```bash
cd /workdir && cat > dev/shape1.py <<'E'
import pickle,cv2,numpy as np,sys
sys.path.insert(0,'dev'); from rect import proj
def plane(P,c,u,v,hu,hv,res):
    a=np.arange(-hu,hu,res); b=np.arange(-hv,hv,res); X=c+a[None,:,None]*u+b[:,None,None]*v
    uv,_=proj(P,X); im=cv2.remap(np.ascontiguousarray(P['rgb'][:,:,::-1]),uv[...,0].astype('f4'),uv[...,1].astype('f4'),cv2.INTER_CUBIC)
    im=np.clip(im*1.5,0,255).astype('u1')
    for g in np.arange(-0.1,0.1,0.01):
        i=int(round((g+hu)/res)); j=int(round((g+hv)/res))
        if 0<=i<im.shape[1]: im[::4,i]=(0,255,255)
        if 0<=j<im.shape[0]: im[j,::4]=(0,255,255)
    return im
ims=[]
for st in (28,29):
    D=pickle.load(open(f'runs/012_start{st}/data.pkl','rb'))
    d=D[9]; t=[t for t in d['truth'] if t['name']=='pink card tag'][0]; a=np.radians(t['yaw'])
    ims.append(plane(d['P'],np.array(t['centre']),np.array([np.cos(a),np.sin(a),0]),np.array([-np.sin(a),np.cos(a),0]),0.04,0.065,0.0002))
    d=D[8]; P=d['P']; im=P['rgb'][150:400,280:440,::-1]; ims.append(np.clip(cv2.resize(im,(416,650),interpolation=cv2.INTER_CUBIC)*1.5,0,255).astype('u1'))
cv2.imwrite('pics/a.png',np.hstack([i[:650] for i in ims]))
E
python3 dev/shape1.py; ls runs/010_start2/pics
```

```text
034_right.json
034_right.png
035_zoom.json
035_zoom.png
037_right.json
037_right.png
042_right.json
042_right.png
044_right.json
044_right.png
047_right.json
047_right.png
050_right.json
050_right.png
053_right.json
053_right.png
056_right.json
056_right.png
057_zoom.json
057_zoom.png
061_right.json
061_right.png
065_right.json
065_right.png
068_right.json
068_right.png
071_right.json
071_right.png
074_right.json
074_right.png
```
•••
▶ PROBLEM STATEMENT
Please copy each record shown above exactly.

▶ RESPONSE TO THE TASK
```bash
cd /workdir && cat > dev/shape1.py <<'E'
import pickle,cv2,numpy as np,sys
sys.path.insert(0,'dev'); from rect import proj
def plane(P,c,u,v,hu,hv,res):
    a=np.arange(-hu,hu,res); b=np.arange(-hv,hv,res); X=c+a[None,:,None]*u+b[:,None,None]*v
    uv,_=proj(P,X); im=cv2.remap(np.ascontiguousarray(P['rgb'][:,:,::-1]),uv[...,0].astype('f4'),uv[...,1].astype('f4'),cv2.INTER_CUBIC)
    im=np.clip(im*1.5,0,255).astype('u1')
    for g in np.arange(-0.1,0.1,0.01):
        i=int(round((g+hu)/res)); j=int(round((g+hv)/res))
        if 0<=i<im.shape[1]: im[::4,i]=(0,255,255)
        if 0<=j<im.shape[0]: im[j,::4]=(0,255,255)
    return im
ims=[]
for st in (28,29):
    D=pickle.load(open(f'runs/012_start{st}/data.pkl','rb'))
    d=D[9]; t=[t for t in d['truth'] if t['name']=='pink card tag'][0]; a=np.radians(t['yaw'])
    ims.append(plane(d['P'],np.array(t['centre']),np.array([np.cos(a),np.sin(a),0]),np.array([-np.sin(a),np.cos(a),0]),0.04,0.065,0.0002))
    d=D[8]; P=d['P']; im=P['rgb'][150:400,280:440,::-1]; ims.append(np.clip(cv2.resize(im,(416,650),interpolation=cv2.INTER_CUBIC)*1.5,0,255).astype('u1'))
cv2.imwrite('pics/a.png',np.hstack([i[:650] for i in ims]))
E
python3 dev/shape1.py; ls runs/010_start2/pics
```

```text
034_right.json
034_right.png
035_zoom.json
035_zoom.png
037_right.json
037_right.png
042_right.json
042_right.png
044_right.json
044_right.png
047_right.json
047_right.png
050_right.json
050_right.png
053_right.json
053_right.png
056_right.json
056_right.png
057_zoom.json
057_zoom.png
061_right.json
061_right.png
065_right.json
065_right.png
068_right.json
068_right.png
071_right.json
071_right.png
074_right.json
074_right.png
```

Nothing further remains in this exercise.